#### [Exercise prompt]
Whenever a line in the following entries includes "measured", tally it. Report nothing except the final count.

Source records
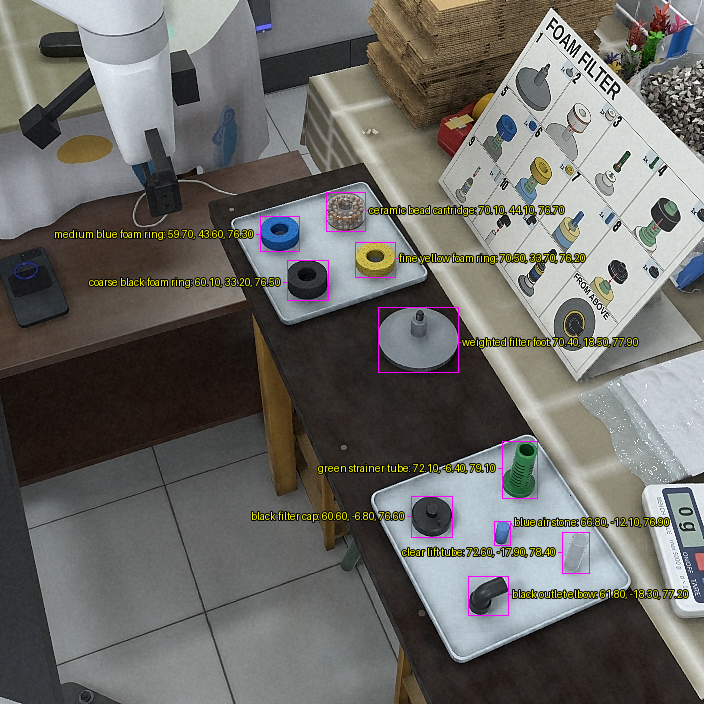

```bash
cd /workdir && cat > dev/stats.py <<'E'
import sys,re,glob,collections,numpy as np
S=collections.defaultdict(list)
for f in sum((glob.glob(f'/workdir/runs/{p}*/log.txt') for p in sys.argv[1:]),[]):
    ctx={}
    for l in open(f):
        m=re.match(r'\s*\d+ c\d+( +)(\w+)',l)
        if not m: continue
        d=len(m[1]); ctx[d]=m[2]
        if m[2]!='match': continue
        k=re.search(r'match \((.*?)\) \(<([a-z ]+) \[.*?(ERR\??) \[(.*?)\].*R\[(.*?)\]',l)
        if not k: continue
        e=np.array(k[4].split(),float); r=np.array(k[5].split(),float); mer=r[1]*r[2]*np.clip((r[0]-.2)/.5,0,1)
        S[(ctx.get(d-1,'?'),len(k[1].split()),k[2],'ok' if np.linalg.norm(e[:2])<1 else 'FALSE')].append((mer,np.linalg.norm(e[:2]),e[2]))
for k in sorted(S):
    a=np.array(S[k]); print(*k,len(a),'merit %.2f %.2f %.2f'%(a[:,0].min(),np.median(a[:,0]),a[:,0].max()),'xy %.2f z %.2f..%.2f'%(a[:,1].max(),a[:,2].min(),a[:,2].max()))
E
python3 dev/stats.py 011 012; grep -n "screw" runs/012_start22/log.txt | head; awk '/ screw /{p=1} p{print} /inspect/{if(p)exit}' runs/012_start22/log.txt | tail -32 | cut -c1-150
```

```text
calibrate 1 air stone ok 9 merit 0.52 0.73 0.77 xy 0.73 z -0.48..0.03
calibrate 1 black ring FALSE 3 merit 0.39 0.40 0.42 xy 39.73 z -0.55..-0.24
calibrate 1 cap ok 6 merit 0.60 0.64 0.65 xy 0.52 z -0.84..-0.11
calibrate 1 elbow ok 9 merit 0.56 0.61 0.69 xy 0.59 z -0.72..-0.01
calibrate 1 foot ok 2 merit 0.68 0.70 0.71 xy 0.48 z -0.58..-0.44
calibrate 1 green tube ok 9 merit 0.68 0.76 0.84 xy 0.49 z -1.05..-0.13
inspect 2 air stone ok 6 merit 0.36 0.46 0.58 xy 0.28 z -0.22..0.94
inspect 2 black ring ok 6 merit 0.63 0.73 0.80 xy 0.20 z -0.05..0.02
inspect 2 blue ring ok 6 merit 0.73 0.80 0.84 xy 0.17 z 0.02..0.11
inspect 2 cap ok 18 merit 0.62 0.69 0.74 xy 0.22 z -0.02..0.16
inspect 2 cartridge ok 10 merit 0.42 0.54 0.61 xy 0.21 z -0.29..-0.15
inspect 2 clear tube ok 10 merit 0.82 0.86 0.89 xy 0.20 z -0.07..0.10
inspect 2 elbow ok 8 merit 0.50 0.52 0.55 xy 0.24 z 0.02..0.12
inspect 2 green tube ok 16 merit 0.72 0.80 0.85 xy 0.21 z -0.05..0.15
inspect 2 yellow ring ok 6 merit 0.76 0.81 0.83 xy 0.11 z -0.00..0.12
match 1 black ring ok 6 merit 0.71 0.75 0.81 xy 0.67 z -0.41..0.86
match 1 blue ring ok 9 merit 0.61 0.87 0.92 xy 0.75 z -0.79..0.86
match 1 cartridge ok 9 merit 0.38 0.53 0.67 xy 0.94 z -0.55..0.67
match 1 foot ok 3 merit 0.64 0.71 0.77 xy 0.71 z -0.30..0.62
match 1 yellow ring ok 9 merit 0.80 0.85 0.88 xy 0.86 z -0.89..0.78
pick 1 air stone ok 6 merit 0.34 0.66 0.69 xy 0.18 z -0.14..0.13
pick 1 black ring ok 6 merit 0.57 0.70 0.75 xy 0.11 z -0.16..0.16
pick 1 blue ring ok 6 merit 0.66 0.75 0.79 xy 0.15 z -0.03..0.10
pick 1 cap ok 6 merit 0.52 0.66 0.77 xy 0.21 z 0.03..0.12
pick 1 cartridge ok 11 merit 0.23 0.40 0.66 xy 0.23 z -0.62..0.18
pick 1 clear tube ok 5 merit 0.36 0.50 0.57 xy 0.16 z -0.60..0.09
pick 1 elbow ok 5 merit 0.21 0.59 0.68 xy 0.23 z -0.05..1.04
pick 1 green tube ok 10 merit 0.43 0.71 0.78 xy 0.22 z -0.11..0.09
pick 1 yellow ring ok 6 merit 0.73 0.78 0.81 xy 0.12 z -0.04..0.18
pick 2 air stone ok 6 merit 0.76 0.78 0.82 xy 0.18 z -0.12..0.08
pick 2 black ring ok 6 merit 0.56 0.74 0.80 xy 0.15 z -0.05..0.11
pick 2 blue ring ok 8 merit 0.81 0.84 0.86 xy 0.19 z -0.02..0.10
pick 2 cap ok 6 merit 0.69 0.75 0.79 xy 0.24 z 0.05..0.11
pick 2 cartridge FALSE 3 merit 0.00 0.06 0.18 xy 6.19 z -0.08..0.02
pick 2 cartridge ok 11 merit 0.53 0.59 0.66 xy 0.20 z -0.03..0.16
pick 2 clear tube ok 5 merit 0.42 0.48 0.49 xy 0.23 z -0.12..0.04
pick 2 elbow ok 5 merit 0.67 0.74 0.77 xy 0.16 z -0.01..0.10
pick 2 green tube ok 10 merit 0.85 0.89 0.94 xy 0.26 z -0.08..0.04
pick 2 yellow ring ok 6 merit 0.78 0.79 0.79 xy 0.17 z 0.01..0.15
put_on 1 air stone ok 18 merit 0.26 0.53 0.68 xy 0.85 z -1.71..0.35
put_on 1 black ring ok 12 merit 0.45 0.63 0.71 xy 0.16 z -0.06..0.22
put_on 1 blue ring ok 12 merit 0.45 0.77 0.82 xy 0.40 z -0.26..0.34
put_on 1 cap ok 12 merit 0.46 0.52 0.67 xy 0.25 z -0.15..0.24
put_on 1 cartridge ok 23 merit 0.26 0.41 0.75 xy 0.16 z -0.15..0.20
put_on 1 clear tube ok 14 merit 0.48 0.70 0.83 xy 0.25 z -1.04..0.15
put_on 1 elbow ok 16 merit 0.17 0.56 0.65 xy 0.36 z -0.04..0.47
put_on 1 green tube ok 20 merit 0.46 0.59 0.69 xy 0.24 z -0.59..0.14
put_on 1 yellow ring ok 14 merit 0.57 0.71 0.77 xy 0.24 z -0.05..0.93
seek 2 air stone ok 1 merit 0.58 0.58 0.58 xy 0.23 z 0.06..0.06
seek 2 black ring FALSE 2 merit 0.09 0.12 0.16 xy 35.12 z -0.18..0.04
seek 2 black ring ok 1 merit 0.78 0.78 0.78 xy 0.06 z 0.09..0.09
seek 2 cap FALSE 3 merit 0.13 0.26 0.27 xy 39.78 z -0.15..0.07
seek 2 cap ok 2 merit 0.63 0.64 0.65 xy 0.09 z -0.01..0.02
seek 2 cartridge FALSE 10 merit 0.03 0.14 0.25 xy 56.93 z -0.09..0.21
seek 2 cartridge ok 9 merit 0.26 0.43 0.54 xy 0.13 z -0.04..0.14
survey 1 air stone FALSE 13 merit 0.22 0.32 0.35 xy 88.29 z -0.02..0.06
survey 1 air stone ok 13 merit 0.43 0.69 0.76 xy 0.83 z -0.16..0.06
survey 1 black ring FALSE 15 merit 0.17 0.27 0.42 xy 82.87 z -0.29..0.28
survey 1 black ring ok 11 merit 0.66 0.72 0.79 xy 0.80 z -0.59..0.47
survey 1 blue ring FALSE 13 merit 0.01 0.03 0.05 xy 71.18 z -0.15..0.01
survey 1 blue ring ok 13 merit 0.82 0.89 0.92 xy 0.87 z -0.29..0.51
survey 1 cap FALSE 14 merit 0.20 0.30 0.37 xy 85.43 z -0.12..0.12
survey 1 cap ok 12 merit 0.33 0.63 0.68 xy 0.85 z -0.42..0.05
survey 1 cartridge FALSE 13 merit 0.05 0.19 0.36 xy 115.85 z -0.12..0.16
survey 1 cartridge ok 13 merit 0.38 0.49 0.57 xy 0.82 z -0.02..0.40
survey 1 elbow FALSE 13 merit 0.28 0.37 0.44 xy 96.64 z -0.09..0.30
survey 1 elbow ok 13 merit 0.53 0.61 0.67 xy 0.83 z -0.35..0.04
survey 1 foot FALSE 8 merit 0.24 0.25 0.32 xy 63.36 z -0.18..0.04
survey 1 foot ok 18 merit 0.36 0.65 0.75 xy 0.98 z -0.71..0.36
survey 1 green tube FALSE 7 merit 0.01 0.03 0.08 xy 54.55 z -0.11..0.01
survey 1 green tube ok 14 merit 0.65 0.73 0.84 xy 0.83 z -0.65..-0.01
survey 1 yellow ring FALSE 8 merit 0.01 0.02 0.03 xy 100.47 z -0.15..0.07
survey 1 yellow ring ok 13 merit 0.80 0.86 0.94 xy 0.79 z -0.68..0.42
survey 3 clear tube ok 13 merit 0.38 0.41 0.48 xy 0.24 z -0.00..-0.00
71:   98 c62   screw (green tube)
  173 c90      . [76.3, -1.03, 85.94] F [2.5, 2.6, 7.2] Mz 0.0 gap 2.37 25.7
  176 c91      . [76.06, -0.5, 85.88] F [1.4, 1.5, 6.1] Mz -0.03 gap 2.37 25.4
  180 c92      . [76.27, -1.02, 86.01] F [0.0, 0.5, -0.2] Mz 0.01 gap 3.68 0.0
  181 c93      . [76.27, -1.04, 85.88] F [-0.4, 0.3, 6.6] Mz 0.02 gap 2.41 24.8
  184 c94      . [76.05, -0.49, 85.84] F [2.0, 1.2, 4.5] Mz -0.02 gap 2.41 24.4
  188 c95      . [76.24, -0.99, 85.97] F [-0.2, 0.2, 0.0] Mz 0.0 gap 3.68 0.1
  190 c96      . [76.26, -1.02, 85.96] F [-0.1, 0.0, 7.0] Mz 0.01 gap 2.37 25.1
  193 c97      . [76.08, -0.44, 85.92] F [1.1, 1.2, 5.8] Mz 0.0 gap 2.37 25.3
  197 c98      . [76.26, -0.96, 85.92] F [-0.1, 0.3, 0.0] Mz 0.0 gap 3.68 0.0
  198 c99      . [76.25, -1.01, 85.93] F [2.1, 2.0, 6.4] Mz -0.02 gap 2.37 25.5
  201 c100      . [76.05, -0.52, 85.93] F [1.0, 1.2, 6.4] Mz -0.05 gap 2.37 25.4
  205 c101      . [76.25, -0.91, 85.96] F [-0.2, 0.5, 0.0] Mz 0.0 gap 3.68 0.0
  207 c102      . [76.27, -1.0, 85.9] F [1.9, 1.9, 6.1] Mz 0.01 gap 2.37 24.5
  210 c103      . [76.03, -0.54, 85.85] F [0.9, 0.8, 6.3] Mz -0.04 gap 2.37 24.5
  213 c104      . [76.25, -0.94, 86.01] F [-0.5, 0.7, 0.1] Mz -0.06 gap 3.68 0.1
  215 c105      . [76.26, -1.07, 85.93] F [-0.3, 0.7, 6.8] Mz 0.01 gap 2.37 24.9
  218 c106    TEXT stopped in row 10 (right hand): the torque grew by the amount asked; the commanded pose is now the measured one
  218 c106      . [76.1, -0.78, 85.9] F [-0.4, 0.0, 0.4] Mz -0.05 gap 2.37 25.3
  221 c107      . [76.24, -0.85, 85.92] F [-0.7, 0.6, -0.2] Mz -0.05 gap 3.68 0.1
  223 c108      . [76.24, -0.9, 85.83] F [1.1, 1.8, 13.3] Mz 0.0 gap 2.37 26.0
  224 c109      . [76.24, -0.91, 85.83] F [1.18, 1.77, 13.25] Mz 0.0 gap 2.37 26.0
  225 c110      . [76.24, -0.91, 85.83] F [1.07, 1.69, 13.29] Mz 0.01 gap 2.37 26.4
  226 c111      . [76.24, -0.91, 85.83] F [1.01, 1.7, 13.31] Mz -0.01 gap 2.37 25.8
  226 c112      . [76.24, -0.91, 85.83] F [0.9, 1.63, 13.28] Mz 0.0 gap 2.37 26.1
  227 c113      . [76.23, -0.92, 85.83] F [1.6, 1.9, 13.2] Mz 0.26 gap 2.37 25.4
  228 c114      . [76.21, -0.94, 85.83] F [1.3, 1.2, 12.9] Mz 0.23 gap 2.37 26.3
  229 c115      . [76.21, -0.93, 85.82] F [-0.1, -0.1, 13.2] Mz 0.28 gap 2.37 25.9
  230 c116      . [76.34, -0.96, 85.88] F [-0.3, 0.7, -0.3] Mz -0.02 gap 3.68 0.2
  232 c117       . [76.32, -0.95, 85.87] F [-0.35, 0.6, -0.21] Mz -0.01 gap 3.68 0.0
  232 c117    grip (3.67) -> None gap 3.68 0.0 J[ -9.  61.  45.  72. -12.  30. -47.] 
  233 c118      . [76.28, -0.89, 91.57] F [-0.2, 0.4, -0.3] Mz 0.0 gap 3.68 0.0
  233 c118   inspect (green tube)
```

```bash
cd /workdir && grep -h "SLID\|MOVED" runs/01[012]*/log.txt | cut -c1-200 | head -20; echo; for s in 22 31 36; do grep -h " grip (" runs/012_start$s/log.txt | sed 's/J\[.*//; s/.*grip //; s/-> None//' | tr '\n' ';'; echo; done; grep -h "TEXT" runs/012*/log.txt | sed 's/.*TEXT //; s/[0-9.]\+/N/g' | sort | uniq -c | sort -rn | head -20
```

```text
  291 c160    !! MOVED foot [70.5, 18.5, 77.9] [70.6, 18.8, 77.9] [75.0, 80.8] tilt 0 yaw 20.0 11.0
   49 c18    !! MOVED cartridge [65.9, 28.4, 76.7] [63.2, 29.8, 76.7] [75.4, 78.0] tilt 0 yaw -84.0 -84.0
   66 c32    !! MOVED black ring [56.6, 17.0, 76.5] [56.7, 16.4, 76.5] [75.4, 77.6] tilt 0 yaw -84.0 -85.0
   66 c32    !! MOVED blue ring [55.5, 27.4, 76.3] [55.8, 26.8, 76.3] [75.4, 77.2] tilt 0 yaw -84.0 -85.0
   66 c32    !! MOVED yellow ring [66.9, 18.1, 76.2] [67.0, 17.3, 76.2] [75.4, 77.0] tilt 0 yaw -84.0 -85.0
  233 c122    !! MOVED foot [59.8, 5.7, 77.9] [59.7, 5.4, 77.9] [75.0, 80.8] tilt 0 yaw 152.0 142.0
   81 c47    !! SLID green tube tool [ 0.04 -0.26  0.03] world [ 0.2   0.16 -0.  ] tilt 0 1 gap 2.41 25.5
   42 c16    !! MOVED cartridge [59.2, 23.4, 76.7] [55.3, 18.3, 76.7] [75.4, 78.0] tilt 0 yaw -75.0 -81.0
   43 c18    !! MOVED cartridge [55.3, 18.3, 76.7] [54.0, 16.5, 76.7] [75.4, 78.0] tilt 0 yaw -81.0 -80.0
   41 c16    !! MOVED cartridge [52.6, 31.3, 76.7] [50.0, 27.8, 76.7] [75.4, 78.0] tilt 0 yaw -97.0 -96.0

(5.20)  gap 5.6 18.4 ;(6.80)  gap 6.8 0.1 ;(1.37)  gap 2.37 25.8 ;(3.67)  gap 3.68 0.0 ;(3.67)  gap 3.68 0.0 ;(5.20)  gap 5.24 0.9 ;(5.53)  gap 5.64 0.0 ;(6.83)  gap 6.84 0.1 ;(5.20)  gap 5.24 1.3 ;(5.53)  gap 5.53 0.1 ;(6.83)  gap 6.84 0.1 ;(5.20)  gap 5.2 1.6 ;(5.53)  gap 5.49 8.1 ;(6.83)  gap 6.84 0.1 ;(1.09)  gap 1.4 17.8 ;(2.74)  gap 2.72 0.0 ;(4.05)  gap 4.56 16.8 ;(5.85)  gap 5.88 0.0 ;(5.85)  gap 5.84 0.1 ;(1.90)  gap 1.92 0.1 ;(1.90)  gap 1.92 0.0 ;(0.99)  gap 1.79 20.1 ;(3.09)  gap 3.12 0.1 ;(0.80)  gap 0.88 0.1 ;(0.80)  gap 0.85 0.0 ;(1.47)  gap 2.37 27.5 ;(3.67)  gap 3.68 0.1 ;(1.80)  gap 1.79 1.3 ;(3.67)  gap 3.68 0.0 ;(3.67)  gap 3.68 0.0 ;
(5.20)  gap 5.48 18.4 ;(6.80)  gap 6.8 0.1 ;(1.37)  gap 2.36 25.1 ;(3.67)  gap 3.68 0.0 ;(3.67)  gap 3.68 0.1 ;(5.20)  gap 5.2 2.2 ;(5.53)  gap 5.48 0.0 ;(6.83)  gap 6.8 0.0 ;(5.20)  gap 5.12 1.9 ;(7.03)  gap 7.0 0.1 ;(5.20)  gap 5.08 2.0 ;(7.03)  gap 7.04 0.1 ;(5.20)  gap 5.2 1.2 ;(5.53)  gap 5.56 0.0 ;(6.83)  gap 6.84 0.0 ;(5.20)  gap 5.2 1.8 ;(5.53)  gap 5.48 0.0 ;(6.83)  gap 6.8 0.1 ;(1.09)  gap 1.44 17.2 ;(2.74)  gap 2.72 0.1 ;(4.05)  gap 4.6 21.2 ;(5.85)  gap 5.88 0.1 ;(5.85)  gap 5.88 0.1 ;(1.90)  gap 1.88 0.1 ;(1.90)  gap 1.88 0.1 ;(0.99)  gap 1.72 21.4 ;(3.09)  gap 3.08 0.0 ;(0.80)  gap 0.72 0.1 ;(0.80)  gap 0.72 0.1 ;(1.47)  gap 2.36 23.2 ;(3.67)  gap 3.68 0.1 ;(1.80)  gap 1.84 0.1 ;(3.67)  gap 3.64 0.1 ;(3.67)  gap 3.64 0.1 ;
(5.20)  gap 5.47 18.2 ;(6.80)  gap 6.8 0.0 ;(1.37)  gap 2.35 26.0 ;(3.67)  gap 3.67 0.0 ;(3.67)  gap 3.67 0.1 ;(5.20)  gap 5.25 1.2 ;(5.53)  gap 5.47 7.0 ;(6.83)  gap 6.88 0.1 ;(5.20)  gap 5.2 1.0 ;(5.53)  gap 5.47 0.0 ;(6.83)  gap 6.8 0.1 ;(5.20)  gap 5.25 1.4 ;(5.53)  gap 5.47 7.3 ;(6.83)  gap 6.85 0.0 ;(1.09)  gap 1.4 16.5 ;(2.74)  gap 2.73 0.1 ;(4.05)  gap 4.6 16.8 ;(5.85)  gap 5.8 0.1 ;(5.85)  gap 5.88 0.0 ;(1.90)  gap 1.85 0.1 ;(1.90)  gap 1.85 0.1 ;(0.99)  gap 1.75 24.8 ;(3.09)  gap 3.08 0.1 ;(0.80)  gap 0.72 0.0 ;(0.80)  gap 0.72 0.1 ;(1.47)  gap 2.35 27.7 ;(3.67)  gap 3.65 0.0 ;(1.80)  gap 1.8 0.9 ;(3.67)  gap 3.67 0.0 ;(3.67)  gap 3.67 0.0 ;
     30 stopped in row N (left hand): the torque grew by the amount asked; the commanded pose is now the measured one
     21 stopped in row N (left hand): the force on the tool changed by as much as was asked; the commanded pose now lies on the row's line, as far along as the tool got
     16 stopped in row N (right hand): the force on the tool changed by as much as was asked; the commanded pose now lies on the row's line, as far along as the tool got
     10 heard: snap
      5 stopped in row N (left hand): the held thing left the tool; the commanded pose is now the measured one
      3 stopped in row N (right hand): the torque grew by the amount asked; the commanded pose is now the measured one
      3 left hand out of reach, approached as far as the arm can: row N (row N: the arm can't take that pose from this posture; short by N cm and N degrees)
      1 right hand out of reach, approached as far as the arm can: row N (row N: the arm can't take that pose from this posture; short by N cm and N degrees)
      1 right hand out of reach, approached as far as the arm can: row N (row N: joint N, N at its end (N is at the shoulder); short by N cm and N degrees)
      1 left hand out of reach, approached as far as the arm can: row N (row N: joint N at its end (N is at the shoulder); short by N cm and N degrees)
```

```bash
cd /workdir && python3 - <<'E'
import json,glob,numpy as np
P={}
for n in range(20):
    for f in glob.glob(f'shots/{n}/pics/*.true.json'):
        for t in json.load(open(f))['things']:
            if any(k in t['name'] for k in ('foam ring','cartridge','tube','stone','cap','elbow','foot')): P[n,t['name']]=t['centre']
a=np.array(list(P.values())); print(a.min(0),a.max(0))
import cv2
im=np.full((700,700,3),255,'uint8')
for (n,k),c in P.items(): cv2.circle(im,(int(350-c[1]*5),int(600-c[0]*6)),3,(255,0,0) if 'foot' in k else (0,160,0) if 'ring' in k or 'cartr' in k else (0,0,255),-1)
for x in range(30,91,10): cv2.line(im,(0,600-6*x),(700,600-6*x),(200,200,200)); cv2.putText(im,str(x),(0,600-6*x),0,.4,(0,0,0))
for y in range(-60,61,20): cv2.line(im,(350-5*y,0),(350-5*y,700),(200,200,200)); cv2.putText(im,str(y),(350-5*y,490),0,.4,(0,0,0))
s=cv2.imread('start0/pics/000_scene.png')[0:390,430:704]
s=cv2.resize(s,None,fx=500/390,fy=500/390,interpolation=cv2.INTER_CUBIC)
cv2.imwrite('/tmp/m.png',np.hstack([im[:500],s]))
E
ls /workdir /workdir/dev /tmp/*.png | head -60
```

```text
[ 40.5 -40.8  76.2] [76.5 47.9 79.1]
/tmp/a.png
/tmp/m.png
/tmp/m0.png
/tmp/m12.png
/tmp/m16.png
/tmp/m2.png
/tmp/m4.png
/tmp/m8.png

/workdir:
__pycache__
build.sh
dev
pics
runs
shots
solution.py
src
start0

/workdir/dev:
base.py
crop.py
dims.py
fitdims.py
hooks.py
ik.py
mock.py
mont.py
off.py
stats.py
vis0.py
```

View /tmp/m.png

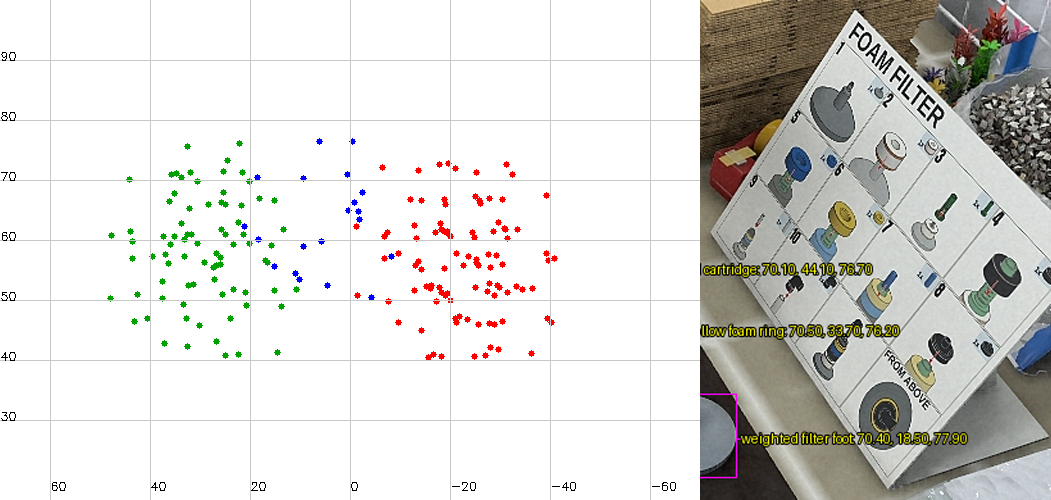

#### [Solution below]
4